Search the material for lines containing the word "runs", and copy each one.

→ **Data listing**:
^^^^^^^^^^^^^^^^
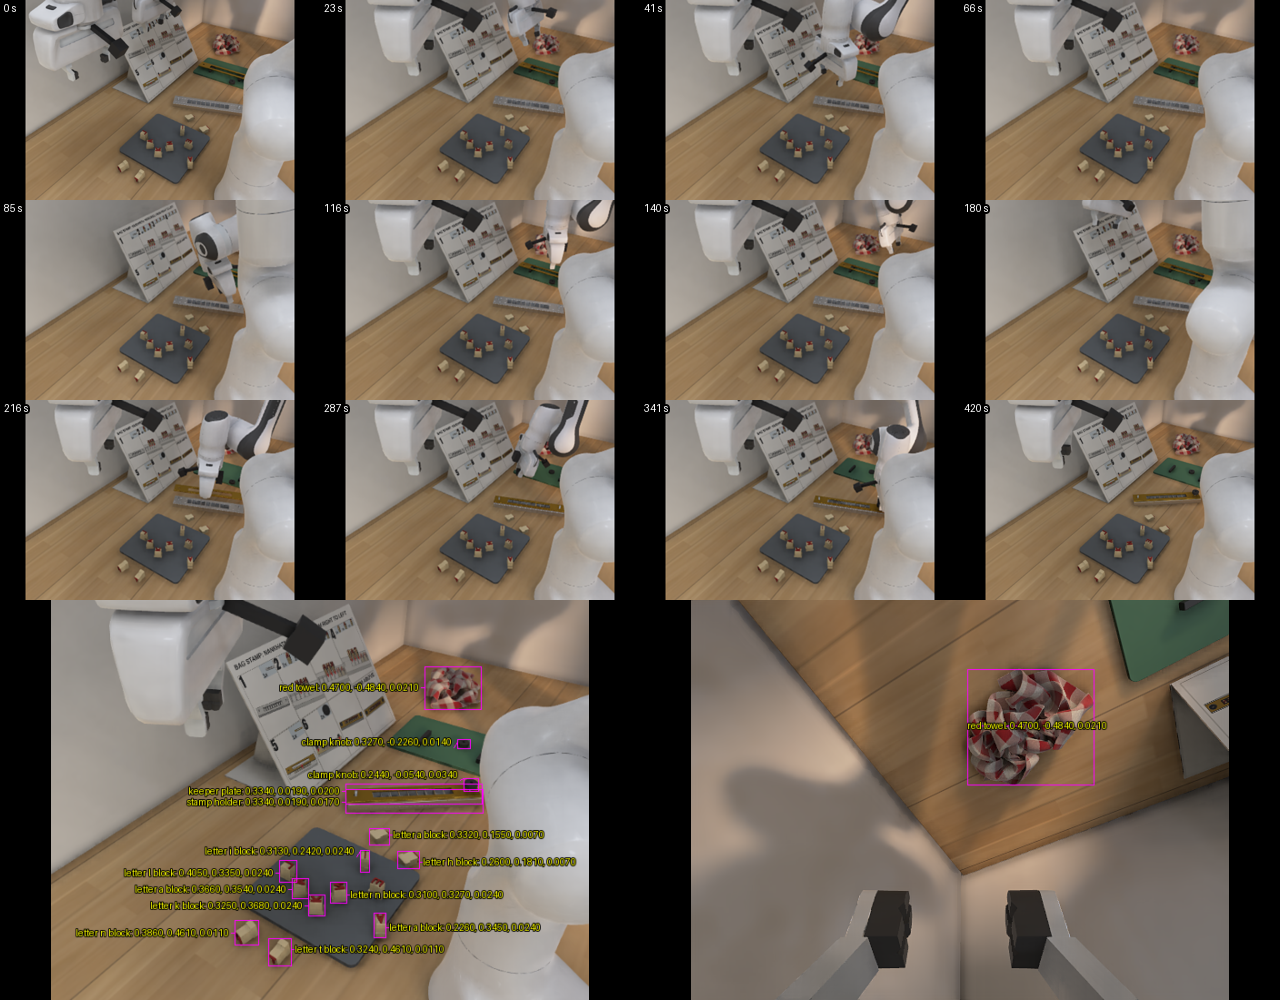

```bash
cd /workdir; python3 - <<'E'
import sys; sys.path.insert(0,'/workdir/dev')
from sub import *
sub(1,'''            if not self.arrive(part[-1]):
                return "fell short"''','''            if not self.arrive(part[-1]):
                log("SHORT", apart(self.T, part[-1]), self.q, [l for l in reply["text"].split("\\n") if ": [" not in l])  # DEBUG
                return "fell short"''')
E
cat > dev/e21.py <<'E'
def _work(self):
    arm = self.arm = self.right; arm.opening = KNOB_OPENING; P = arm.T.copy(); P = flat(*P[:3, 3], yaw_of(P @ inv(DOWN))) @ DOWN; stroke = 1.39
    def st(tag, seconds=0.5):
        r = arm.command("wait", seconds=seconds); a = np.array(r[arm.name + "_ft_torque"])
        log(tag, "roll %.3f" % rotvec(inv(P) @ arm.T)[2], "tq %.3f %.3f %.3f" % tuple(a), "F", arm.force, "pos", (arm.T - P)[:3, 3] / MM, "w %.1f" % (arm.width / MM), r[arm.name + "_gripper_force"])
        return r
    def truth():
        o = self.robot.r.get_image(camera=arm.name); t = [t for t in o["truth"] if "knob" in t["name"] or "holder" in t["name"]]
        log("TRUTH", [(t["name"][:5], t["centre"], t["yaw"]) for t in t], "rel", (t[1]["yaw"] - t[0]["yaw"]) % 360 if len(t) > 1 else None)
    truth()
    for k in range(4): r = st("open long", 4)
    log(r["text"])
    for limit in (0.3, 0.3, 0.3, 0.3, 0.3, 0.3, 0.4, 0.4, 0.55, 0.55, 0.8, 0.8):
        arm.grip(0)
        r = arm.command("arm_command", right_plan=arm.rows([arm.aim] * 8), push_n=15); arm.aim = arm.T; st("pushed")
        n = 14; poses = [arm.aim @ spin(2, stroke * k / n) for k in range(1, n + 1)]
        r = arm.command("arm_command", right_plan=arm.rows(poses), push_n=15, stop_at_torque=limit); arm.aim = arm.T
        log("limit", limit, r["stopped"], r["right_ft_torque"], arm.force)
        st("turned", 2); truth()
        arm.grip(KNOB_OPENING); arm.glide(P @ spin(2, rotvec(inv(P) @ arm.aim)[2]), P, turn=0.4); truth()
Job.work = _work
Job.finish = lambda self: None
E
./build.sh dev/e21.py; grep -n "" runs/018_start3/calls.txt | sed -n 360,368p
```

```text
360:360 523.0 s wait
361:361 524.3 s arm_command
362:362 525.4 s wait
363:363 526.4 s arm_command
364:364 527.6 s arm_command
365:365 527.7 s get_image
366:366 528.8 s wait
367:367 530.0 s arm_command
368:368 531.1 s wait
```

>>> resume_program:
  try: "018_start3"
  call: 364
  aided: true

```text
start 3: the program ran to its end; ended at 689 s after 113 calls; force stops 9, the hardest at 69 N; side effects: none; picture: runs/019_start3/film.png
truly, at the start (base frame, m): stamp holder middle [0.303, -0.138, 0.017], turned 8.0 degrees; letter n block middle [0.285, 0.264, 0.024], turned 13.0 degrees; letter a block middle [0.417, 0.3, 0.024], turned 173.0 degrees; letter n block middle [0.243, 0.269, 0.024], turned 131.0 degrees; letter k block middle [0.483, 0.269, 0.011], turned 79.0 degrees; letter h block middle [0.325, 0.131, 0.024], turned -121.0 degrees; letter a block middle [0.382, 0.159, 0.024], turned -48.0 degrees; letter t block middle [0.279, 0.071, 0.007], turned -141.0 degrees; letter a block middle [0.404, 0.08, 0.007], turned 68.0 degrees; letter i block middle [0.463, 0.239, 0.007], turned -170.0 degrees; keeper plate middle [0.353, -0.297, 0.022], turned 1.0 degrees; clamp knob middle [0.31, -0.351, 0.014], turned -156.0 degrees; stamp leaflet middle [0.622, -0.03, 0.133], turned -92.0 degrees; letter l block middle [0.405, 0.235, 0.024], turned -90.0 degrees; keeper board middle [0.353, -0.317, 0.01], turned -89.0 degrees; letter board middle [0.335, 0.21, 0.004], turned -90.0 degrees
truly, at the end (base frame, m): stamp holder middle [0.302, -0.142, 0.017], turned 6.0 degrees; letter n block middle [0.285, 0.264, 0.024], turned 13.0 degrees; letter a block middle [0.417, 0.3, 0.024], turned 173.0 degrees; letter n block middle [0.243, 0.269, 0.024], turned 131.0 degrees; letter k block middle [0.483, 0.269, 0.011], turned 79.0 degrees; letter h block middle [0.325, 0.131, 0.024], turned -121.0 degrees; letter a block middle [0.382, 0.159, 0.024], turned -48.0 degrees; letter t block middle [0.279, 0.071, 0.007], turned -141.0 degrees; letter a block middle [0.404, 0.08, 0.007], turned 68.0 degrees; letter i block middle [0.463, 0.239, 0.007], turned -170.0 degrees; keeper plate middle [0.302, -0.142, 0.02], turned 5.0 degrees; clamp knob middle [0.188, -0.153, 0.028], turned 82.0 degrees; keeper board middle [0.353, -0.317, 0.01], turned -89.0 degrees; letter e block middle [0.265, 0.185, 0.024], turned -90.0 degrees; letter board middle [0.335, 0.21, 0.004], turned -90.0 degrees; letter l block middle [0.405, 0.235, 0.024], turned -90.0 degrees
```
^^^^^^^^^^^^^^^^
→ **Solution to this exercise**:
./build.sh dev/e21.py; grep -n "" runs/018_start3/calls.txt | sed -n 360,368p
start 3: the program ran to its end; ended at 689 s after 113 calls; force stops 9, the hardest at 69 N; side effects: none; picture: runs/019_start3/film.png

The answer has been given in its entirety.